Rodolfo: Oh that's very easy to answer...simply our passion for miniatures and hobby in general. I founded Kabuki Models with my illustrator Aurelio Lecis during March 2009, but we were hobbyists from not less than 20 years. The idea at the base of KM was very easy, to design and produce figures according to our very personal style and taste, in particular we wanted to do something far from the classic grotesque miniatures proportions (ie. big heads, huge hands and so on) paying more attention to the anatomy and overall design.
WarGameGuru: By looking at all of the 21st Century Pinups line, it's very evident that there's a strong Frank Frazetta influence, what other
artists have been an inspiration for Kabuki Models?

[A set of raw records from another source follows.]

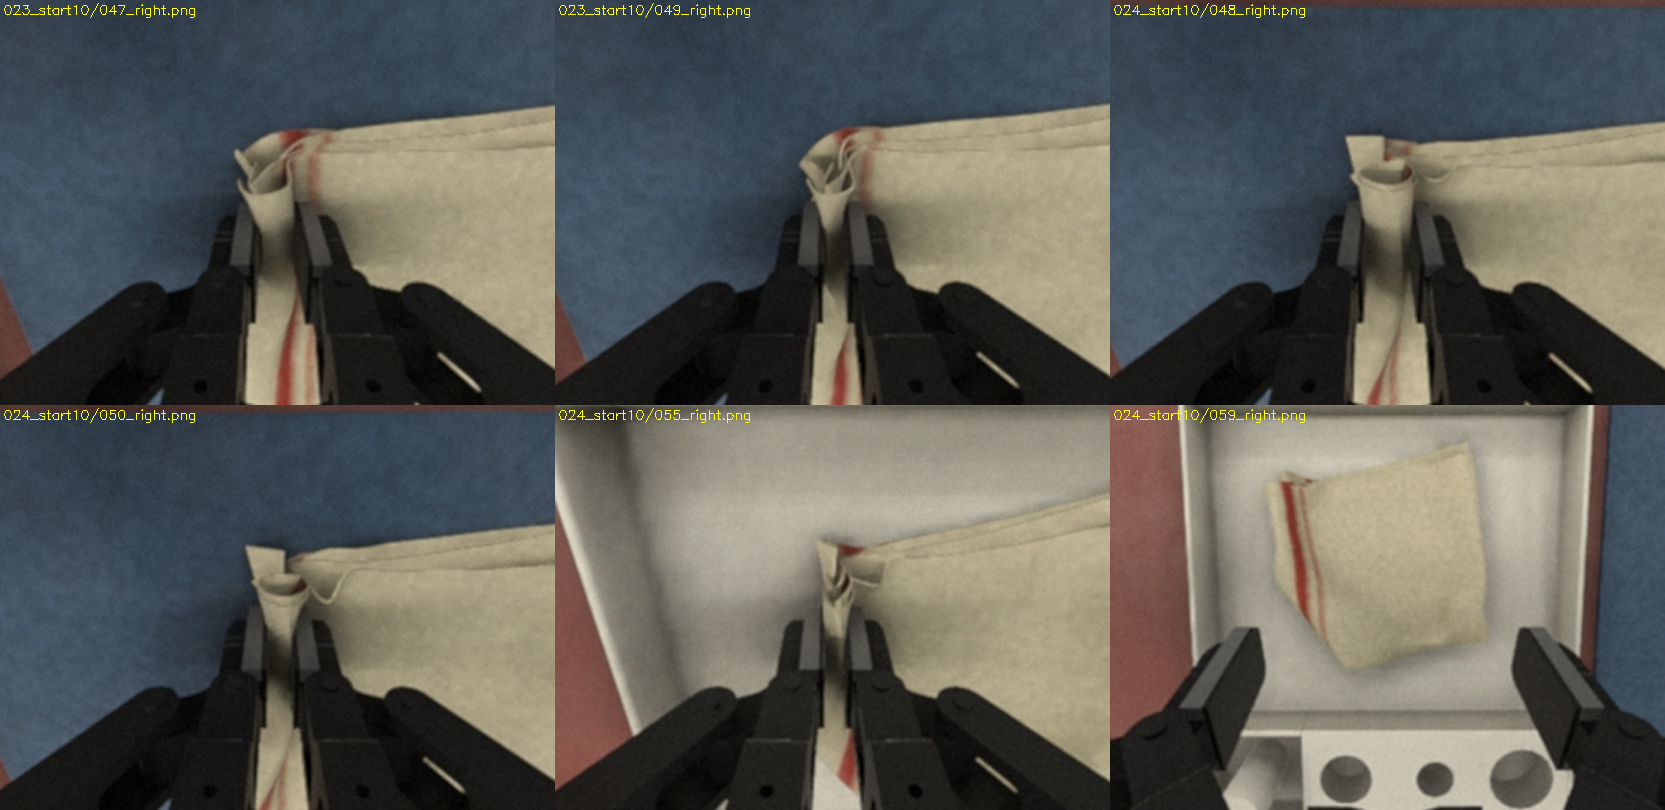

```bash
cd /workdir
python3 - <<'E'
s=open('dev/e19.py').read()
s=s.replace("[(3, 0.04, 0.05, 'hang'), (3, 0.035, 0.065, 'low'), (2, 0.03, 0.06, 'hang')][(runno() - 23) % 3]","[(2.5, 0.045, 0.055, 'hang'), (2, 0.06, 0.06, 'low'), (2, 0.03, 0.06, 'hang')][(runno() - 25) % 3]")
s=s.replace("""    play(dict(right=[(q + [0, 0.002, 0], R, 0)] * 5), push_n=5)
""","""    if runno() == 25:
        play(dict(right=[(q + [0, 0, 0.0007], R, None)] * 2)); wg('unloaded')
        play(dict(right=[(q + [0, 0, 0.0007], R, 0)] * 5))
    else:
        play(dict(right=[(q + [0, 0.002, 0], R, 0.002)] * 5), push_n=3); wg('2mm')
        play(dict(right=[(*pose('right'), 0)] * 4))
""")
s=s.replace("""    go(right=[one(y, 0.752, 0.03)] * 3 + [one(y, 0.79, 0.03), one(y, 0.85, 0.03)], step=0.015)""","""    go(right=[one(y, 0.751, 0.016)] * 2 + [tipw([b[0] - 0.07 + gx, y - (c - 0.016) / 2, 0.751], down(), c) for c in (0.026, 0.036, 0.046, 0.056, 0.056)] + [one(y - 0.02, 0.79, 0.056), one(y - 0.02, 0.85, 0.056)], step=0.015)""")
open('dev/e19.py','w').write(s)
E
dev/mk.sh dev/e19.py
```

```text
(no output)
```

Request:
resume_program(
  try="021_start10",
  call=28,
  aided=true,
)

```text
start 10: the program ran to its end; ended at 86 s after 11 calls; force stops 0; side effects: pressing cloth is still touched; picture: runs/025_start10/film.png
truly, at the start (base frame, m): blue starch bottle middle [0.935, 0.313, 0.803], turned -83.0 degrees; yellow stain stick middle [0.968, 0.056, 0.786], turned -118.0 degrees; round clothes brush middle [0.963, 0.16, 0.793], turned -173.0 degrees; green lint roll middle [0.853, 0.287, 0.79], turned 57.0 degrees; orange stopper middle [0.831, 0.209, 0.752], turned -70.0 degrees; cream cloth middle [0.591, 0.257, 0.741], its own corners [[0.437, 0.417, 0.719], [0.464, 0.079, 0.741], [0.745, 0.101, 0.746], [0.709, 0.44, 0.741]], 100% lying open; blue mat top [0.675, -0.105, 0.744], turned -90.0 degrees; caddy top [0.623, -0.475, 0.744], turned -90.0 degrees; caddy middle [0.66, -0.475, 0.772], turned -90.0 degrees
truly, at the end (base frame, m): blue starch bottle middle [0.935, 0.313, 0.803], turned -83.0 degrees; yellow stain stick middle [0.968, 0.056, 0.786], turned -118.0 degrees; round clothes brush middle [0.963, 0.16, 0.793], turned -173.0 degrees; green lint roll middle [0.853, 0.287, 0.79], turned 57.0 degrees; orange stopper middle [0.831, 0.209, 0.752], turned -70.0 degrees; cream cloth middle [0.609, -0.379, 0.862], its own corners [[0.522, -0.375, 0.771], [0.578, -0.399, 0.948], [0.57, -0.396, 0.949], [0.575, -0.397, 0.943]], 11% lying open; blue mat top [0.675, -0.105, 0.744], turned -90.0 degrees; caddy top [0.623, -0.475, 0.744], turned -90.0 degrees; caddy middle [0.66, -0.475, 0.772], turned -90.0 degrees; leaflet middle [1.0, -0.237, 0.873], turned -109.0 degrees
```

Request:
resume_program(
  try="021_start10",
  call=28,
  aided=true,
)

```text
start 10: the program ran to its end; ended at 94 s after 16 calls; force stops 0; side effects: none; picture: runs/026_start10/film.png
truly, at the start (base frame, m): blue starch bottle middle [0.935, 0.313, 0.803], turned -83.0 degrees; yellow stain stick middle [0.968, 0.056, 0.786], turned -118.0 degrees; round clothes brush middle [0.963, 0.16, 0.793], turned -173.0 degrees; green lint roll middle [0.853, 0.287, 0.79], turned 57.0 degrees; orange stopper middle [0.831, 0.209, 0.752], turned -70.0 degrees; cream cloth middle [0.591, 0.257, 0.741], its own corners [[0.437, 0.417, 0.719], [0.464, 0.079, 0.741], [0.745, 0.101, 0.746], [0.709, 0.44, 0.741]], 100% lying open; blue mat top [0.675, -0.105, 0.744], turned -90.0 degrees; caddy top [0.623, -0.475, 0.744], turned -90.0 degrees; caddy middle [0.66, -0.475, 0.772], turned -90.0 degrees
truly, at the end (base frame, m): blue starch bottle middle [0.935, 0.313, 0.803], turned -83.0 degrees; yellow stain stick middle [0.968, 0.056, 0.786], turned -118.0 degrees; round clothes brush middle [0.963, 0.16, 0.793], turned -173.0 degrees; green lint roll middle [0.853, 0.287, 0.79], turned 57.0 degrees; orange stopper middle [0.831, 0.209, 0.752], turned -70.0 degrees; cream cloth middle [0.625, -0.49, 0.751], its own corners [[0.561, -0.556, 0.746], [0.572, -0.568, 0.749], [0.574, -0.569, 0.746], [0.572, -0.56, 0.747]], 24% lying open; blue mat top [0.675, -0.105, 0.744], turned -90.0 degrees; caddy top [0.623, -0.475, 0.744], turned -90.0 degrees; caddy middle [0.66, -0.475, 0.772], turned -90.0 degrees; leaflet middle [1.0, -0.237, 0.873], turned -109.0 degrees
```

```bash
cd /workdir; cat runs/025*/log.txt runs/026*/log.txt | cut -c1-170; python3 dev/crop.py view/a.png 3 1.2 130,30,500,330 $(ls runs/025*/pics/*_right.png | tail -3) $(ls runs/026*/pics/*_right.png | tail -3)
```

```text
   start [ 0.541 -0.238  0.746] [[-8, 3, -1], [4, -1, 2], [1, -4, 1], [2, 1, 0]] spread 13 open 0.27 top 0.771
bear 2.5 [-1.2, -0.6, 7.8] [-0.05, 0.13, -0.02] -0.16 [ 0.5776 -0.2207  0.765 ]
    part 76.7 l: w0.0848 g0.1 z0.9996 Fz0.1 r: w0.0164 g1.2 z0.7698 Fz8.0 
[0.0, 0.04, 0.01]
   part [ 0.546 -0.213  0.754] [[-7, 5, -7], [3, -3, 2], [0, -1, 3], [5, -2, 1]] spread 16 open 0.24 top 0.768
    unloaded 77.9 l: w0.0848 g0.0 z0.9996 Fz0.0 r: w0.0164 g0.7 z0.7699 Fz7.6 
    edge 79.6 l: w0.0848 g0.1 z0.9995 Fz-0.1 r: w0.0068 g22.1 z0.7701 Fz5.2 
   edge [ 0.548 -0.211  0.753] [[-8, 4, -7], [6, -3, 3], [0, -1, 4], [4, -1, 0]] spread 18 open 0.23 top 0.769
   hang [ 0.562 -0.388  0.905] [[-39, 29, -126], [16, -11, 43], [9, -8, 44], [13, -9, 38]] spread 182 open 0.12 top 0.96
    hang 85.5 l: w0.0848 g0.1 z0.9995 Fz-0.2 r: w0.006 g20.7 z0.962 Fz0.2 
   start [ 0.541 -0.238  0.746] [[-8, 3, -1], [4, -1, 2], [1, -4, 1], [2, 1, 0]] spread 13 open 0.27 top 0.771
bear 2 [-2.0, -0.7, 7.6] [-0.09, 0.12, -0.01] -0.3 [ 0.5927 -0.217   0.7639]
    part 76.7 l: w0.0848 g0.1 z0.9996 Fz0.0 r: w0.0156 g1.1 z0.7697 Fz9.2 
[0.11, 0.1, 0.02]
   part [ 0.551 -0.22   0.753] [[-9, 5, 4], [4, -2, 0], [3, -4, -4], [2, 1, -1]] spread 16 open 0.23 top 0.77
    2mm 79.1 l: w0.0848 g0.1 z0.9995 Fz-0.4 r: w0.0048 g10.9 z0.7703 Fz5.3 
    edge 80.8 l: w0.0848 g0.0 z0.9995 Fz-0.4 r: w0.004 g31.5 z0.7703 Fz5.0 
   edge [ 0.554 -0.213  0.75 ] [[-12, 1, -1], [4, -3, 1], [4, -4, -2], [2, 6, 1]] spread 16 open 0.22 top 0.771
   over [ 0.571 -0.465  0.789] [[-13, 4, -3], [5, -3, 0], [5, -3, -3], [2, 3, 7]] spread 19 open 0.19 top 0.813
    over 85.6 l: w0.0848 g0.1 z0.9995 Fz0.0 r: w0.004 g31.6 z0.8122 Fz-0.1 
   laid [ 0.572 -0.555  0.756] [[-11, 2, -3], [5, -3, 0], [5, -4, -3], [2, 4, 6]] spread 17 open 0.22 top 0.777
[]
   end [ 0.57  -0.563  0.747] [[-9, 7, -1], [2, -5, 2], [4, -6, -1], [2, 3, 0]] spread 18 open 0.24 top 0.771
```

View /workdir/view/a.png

Aurelio: Pin-Ups influences come from a rich background we developed during the year taking inspiration from illustrations, comics and movies as well. Surely Frazetta is one of the major inspirational sources, in particular regarding the pose and the "dramaticity" we want to give to our figures.
But I could quote other key influences: Boris Vallejo or Luis Rojo and the great mangakas too as Shunia Yamashita; Tsukasa Jun and of course Masamune Shirow. There are not only illustrators that inspired our works, in fact a great source for anatomy and dynamism came from Frank Cho or Adam Hughes.
WarGameGuru: Who are the sculptors for your products, is it one person, or many?
Rodolfo: we work with more than one sculptor, currently the team is composed by 3 elements and we are looking for at least other 2 ones.
WarGameGuru: Do you use the same painter for all of your studio models or various artists, and who are they?
Rodolfo: We worked with many artists but at the moment we have an exclusive collaboration with Alfonso Giraldes (aka Banshee) that's our lead painter and a great person too.
WarGameGuru: On the Dark Messiah page, it reads like you plan to release rules and make a game out of that line, as there are references to factions,
and a lot of mention of Arcanum. What can you tell us about that?
Rodolfo: Well, I can tell you that Dark Messiah is our main project, and also a very ambitious one, because our goal is to create a background more than just a miniature range. Then the game system will be only one of the many things we are working, for instance during this year you will see also the first chapters of the on-line comic.
WarGameGuru: All of the models are metal at present, are there any plans to go the plastic route like many of the larger companies have done in
Rodolfo: Nope, we love white metal and we think that plastic is good for vehicles or "gaming miniatures" instead we will keep working with "collectors" pieces. But surely in the near future you will see more resin in our range 'cause we will start to workalso with larger scales.
WarGameGuru: What's next for Kabuki Models?
Rodolfo: Considering we are just at the very beginning, and still in the "start-up" stage, there are really many things coming next. Both from the boundary side as: a background/rules website for Dark Messiah; the online comic and a new packaging as from the core itself, or better: new range for larger scale as 1:6 busts or 70mm models as 1:1 replicas too (amours and weapons) and last but not least a range fully dedicated to the vintage Anime robots that will look much similar to the Bandai's "Soul Of Chogokin".